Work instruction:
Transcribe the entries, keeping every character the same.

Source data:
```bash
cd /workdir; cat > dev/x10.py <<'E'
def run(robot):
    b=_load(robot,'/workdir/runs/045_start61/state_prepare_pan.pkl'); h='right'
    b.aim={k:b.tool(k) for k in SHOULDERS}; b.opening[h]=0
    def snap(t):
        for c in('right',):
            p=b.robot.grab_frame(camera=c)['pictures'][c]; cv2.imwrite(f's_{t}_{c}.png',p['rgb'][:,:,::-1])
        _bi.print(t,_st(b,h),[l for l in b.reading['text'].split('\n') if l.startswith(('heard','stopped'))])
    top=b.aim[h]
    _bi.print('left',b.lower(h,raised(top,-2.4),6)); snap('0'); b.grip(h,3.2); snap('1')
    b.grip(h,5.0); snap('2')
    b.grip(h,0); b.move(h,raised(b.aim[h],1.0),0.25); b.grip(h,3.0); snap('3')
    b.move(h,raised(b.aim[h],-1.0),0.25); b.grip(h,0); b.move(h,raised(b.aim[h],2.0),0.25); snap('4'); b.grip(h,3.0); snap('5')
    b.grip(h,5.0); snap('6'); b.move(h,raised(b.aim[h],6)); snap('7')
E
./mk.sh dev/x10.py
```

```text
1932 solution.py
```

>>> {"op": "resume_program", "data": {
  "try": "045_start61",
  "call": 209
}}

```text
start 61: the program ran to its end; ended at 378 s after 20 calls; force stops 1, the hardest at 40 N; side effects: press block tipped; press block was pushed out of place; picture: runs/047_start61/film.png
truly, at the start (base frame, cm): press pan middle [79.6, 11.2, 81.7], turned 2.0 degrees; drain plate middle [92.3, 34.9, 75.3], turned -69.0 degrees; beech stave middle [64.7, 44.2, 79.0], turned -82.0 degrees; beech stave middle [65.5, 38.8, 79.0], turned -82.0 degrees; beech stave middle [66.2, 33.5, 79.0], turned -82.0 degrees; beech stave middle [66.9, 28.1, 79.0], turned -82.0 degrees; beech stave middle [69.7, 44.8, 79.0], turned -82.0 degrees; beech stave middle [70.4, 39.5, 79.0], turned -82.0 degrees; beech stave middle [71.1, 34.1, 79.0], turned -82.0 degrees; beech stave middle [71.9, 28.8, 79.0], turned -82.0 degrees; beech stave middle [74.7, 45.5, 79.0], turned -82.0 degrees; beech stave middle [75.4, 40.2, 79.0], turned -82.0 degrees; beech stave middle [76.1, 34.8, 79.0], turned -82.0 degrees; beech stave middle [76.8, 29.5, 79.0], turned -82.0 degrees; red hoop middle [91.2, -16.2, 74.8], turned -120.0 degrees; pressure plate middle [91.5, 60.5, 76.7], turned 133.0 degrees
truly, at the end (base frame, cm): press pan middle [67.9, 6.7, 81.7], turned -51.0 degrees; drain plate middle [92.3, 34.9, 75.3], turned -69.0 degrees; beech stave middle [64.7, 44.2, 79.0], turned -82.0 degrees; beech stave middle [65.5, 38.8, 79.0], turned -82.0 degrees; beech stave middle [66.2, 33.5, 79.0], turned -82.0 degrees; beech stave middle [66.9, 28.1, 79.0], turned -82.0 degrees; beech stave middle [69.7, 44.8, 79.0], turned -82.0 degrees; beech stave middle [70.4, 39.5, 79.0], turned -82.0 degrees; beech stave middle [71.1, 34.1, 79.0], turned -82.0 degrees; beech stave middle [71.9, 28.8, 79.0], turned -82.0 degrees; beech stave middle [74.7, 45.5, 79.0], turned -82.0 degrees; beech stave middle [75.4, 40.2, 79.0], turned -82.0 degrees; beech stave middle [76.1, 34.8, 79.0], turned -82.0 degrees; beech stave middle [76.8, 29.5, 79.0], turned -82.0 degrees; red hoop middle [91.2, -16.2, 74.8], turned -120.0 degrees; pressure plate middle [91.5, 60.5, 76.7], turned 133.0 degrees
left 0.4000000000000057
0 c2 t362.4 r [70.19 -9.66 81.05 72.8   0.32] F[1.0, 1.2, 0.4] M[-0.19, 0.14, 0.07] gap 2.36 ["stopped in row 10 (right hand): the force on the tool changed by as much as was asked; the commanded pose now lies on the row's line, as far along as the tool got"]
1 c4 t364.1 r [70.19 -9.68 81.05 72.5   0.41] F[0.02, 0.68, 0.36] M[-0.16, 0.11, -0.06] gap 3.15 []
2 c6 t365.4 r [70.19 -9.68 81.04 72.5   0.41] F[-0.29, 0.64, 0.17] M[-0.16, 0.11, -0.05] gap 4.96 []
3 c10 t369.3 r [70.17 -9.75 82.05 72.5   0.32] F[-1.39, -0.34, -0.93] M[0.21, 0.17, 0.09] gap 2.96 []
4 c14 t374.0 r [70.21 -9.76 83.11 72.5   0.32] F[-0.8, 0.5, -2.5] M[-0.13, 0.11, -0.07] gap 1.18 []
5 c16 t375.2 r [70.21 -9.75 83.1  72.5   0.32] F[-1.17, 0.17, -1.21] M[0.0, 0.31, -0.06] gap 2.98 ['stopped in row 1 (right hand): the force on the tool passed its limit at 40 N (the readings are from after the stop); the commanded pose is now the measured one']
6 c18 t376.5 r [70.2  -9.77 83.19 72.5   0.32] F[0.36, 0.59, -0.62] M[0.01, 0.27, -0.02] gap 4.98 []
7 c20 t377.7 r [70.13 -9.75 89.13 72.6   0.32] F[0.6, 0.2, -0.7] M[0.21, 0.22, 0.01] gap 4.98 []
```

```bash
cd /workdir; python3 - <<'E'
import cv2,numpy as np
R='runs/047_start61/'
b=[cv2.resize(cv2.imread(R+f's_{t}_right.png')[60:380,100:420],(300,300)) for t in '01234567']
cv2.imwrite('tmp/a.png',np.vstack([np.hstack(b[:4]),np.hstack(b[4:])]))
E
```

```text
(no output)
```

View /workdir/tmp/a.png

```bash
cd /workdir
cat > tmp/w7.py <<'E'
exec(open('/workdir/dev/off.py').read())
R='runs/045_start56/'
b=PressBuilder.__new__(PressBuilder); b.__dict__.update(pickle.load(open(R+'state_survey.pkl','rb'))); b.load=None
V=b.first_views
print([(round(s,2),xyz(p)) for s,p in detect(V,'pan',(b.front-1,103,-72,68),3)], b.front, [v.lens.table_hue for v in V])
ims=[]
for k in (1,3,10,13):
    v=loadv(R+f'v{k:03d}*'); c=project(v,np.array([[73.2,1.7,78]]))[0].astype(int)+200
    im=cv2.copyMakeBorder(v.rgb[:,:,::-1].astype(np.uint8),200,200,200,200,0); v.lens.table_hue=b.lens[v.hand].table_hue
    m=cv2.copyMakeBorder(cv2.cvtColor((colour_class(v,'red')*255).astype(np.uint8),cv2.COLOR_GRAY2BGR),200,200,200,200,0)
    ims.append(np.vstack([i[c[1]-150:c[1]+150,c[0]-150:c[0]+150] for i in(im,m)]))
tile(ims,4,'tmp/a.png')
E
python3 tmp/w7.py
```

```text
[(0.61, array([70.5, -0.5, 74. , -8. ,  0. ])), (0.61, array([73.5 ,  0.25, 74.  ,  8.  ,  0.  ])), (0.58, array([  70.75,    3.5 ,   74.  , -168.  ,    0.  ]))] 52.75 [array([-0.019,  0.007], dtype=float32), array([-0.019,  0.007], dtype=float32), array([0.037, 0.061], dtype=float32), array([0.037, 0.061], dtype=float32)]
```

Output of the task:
```bash
cd /workdir; cat > dev/x10.py <<'E'
def run(robot):
    b=_load(robot,'/workdir/runs/045_start61/state_prepare_pan.pkl'); h='right'
    b.aim={k:b.tool(k) for k in SHOULDERS}; b.opening[h]=0
    def snap(t):
        for c in('right',):
            p=b.robot.grab_frame(camera=c)['pictures'][c]; cv2.imwrite(f's_{t}_{c}.png',p['rgb'][:,:,::-1])
        _bi.print(t,_st(b,h),[l for l in b.reading['text'].split('\n') if l.startswith(('heard','stopped'))])
    top=b.aim[h]
    _bi.print('left',b.lower(h,raised(top,-2.4),6)); snap('0'); b.grip(h,3.2); snap('1')
    b.grip(h,5.0); snap('2')
    b.grip(h,0); b.move(h,raised(b.aim[h],1.0),0.25); b.grip(h,3.0); snap('3')
    b.move(h,raised(b.aim[h],-1.0),0.25); b.grip(h,0); b.move(h,raised(b.aim[h],2.0),0.25); snap('4'); b.grip(h,3.0); snap('5')
    b.grip(h,5.0); snap('6'); b.move(h,raised(b.aim[h],6)); snap('7')
E
./mk.sh dev/x10.py
```

```text
1932 solution.py
```

>>> {"op": "resume_program", "data": {
  "try": "045_start61",
  "call": 209
}}

```text
start 61: the program ran to its end; ended at 378 s after 20 calls; force stops 1, the hardest at 40 N; side effects: press block tipped; press block was pushed out of place; picture: runs/047_start61/film.png
truly, at the start (base frame, cm): press pan middle [79.6, 11.2, 81.7], turned 2.0 degrees; drain plate middle [92.3, 34.9, 75.3], turned -69.0 degrees; beech stave middle [64.7, 44.2, 79.0], turned -82.0 degrees; beech stave middle [65.5, 38.8, 79.0], turned -82.0 degrees; beech stave middle [66.2, 33.5, 79.0], turned -82.0 degrees; beech stave middle [66.9, 28.1, 79.0], turned -82.0 degrees; beech stave middle [69.7, 44.8, 79.0], turned -82.0 degrees; beech stave middle [70.4, 39.5, 79.0], turned -82.0 degrees; beech stave middle [71.1, 34.1, 79.0], turned -82.0 degrees; beech stave middle [71.9, 28.8, 79.0], turned -82.0 degrees; beech stave middle [74.7, 45.5, 79.0], turned -82.0 degrees; beech stave middle [75.4, 40.2, 79.0], turned -82.0 degrees; beech stave middle [76.1, 34.8, 79.0], turned -82.0 degrees; beech stave middle [76.8, 29.5, 79.0], turned -82.0 degrees; red hoop middle [91.2, -16.2, 74.8], turned -120.0 degrees; pressure plate middle [91.5, 60.5, 76.7], turned 133.0 degrees
truly, at the end (base frame, cm): press pan middle [67.9, 6.7, 81.7], turned -51.0 degrees; drain plate middle [92.3, 34.9, 75.3], turned -69.0 degrees; beech stave middle [64.7, 44.2, 79.0], turned -82.0 degrees; beech stave middle [65.5, 38.8, 79.0], turned -82.0 degrees; beech stave middle [66.2, 33.5, 79.0], turned -82.0 degrees; beech stave middle [66.9, 28.1, 79.0], turned -82.0 degrees; beech stave middle [69.7, 44.8, 79.0], turned -82.0 degrees; beech stave middle [70.4, 39.5, 79.0], turned -82.0 degrees; beech stave middle [71.1, 34.1, 79.0], turned -82.0 degrees; beech stave middle [71.9, 28.8, 79.0], turned -82.0 degrees; beech stave middle [74.7, 45.5, 79.0], turned -82.0 degrees; beech stave middle [75.4, 40.2, 79.0], turned -82.0 degrees; beech stave middle [76.1, 34.8, 79.0], turned -82.0 degrees; beech stave middle [76.8, 29.5, 79.0], turned -82.0 degrees; red hoop middle [91.2, -16.2, 74.8], turned -120.0 degrees; pressure plate middle [91.5, 60.5, 76.7], turned 133.0 degrees
left 0.4000000000000057
0 c2 t362.4 r [70.19 -9.66 81.05 72.8   0.32] F[1.0, 1.2, 0.4] M[-0.19, 0.14, 0.07] gap 2.36 ["stopped in row 10 (right hand): the force on the tool changed by as much as was asked; the commanded pose now lies on the row's line, as far along as the tool got"]
1 c4 t364.1 r [70.19 -9.68 81.05 72.5   0.41] F[0.02, 0.68, 0.36] M[-0.16, 0.11, -0.06] gap 3.15 []
2 c6 t365.4 r [70.19 -9.68 81.04 72.5   0.41] F[-0.29, 0.64, 0.17] M[-0.16, 0.11, -0.05] gap 4.96 []
3 c10 t369.3 r [70.17 -9.75 82.05 72.5   0.32] F[-1.39, -0.34, -0.93] M[0.21, 0.17, 0.09] gap 2.96 []
4 c14 t374.0 r [70.21 -9.76 83.11 72.5   0.32] F[-0.8, 0.5, -2.5] M[-0.13, 0.11, -0.07] gap 1.18 []
5 c16 t375.2 r [70.21 -9.75 83.1  72.5   0.32] F[-1.17, 0.17, -1.21] M[0.0, 0.31, -0.06] gap 2.98 ['stopped in row 1 (right hand): the force on the tool passed its limit at 40 N (the readings are from after the stop); the commanded pose is now the measured one']
6 c18 t376.5 r [70.2  -9.77 83.19 72.5   0.32] F[0.36, 0.59, -0.62] M[0.01, 0.27, -0.02] gap 4.98 []
7 c20 t377.7 r [70.13 -9.75 89.13 72.6   0.32] F[0.6, 0.2, -0.7] M[0.21, 0.22, 0.01] gap 4.98 []
```

```bash
cd /workdir; python3 - <<'E'
import cv2,numpy as np
R='runs/047_start61/'
b=[cv2.resize(cv2.imread(R+f's_{t}_right.png')[60:380,100:420],(300,300)) for t in '01234567']
cv2.imwrite('tmp/a.png',np.vstack([np.hstack(b[:4]),np.hstack(b[4:])]))
E
```

```text
(no output)
```

View /workdir/tmp/a.png

```bash
cd /workdir
cat > tmp/w7.py <<'E'
exec(open('/workdir/dev/off.py').read())
R='runs/045_start56/'
b=PressBuilder.__new__(PressBuilder); b.__dict__.update(pickle.load(open(R+'state_survey.pkl','rb'))); b.load=None
V=b.first_views
print([(round(s,2),xyz(p)) for s,p in detect(V,'pan',(b.front-1,103,-72,68),3)], b.front, [v.lens.table_hue for v in V])
ims=[]
for k in (1,3,10,13):
    v=loadv(R+f'v{k:03d}*'); c=project(v,np.array([[73.2,1.7,78]]))[0].astype(int)+200
    im=cv2.copyMakeBorder(v.rgb[:,:,::-1].astype(np.uint8),200,200,200,200,0); v.lens.table_hue=b.lens[v.hand].table_hue
    m=cv2.copyMakeBorder(cv2.cvtColor((colour_class(v,'red')*255).astype(np.uint8),cv2.COLOR_GRAY2BGR),200,200,200,200,0)
    ims.append(np.vstack([i[c[1]-150:c[1]+150,c[0]-150:c[0]+150] for i in(im,m)]))
tile(ims,4,'tmp/a.png')
E
python3 tmp/w7.py
```

```text
[(0.61, array([70.5, -0.5, 74. , -8. ,  0. ])), (0.61, array([73.5 ,  0.25, 74.  ,  8.  ,  0.  ])), (0.58, array([  70.75,    3.5 ,   74.  , -168.  ,    0.  ]))] 52.75 [array([-0.019,  0.007], dtype=float32), array([-0.019,  0.007], dtype=float32), array([0.037, 0.061], dtype=float32), array([0.037, 0.061], dtype=float32)]
```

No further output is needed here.